Par ailleurs, la masse d'informations générées par les tests et examens variés, d'informations génétiques notamment, est bien supérieure à l'information utile dont on se servira au temps T. Dès lors, que faire des informations qui deviennent disponibles, mais sont a priori non recherchées ? Jusqu'où faut-il fouiller la masse d'informations générées quand on a tout un génome ? Que faut-il systématiquement analyser ? Autour de ces enjeux, d'importants débats sont engagés au sein du collège des généticiens aux États-Unis, et une réflexion est entamée sur le sujet à la Société européenne de génétique humaine. Il s'agit bien de déterminer ce qu'il faut faire des découvertes incidentes et s'il doit exister une obligation à regarder systématiquement certains aspects du génome. Évidemment, derrière ces problématiques, se profile tout un pan de l'éducation professionnelle et de l'accompagnement.

Nous avons évoqué le sujet économique. En définitive, au-delà de la question du coût, se pose aussi celle de l'accès équitable.

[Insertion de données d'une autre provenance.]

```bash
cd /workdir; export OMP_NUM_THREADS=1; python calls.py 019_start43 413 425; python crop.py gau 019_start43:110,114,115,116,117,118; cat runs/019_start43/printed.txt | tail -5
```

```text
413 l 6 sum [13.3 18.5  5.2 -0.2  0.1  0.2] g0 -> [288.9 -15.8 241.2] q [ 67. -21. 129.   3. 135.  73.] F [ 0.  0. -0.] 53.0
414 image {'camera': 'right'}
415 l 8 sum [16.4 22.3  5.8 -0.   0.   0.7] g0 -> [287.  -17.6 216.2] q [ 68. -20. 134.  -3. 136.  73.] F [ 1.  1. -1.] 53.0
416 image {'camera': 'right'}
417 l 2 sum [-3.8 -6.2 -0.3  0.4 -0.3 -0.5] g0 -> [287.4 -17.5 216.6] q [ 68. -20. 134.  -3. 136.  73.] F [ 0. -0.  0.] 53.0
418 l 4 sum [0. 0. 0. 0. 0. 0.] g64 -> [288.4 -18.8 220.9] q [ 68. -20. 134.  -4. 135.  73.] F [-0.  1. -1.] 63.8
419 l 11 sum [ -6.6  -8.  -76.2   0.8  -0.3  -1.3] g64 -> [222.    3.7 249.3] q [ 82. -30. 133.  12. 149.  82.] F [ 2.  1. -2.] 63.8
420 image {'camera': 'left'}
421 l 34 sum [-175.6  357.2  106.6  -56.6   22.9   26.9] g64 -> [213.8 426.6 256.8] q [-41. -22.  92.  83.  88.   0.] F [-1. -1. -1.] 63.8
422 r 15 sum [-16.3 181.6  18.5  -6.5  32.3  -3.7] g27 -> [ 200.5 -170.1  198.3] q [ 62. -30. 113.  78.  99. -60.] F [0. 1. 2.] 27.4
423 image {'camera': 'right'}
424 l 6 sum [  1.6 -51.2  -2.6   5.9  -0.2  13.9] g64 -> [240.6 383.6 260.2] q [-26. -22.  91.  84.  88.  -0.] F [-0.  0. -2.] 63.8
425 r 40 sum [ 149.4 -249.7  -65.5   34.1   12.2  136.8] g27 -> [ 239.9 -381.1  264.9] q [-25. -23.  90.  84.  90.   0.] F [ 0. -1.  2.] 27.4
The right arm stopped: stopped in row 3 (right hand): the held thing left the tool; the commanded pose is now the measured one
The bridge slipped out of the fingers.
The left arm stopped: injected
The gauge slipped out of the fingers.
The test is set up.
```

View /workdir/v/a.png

Par ailleurs, les patients sont de plus en plus « catégorisés », peut-être jusqu'à l'individu, c'est le cas dans les thérapies cellulaires, mais, pour le reste, on travaille par groupe, et ce n'est pas toujours à leur avantage. Il est sans doute nécessaire d'envisager des formations particulières pour faciliter la gestion et le partage de certaines informations, par exemple lorsque l'on doit expliquer à un patient qu'il n'est pas dans le groupe que l'on sait traiter, mais que l'on espère que cette situation évoluera. La multiplication des outils et des informations rend ces cas plus fréquents que par le passé. Auparavant, au moins, on gardait espoir même s'il fallait parfois gérer, par la suite, effets secondaires et problèmes thérapeutiques. Il est important de ne pas tuer l'espoir par l'information et la qualité du dialogue est un élément majeur qui ne se résout pas par la bio-informatique.

Je considère en outre, qu'en santé publique il y a une grande nécessité à mener des études d'impact. Nous avons entendu un certain nombre de propos, notamment en matière d'économie de la santé, mais il me semble que des points sont à développer, plus largement, dans le domaine de la santé publique, autour de la question de l'impact de ce qu'on appelle la « médecine personnalisée ». À cet égard, l'Institut thématique multi-organismes (ITMO) de santé publique organise un colloque annuel à l'automne, le 5 décembre 2013. Cette année, le thème en sera la médecine personnalisée. Il serait très intéressant que certaines des personnes ici présentes participent aussi à cet événement et puissent confronter ce qui se dit dans ces auditions publiques et ce qui se dira dans ce colloque scientifique.

Les enjeux sont variés. Ils sont tout d'abord liés au concept, la question étant la suivante : la personnalisation d'une médecine est-elle plus grande parce qu'elle est « biologiquement fondée » ? Le fait de détenir plus de précisions biologiques conduit-il automatiquement à plus personnalisation, au sens de la considération centrale de la personne et non de « ses données biologiques »? Cette interrogation a été soulevée précédemment et je crois qu'elle est essentielle.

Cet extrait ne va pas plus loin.